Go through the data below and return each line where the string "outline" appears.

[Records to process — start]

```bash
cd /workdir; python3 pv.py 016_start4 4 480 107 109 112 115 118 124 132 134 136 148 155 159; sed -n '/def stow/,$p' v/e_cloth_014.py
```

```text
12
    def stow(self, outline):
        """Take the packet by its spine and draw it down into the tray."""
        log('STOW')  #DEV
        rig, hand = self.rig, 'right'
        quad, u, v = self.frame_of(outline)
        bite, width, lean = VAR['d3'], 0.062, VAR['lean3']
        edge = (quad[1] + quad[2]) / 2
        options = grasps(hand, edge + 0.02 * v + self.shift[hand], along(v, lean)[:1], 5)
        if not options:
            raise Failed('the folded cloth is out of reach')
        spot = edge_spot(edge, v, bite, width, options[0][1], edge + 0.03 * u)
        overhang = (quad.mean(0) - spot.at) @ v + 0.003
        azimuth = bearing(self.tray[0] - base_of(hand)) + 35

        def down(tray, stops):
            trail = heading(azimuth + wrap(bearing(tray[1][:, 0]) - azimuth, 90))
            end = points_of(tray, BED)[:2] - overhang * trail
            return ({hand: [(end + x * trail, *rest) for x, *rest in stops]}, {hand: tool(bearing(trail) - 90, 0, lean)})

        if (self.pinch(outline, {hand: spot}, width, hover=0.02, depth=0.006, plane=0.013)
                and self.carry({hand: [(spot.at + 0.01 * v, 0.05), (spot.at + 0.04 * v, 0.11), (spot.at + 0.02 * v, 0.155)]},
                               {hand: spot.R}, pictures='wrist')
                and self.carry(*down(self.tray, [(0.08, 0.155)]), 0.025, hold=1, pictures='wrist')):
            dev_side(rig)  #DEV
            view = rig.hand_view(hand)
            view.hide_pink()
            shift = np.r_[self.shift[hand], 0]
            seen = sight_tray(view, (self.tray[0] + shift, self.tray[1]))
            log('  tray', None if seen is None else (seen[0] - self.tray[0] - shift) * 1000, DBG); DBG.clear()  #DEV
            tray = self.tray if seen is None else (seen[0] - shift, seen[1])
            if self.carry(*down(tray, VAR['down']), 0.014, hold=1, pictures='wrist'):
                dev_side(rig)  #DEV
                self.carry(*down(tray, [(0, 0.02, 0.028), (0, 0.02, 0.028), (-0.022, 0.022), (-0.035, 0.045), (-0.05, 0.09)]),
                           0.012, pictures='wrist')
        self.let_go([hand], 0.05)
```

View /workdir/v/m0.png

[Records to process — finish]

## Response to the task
    def stow(self, outline):
        quad, u, v = self.frame_of(outline)
        if (self.pinch(outline, {hand: spot}, width, hover=0.02, depth=0.006, plane=0.013)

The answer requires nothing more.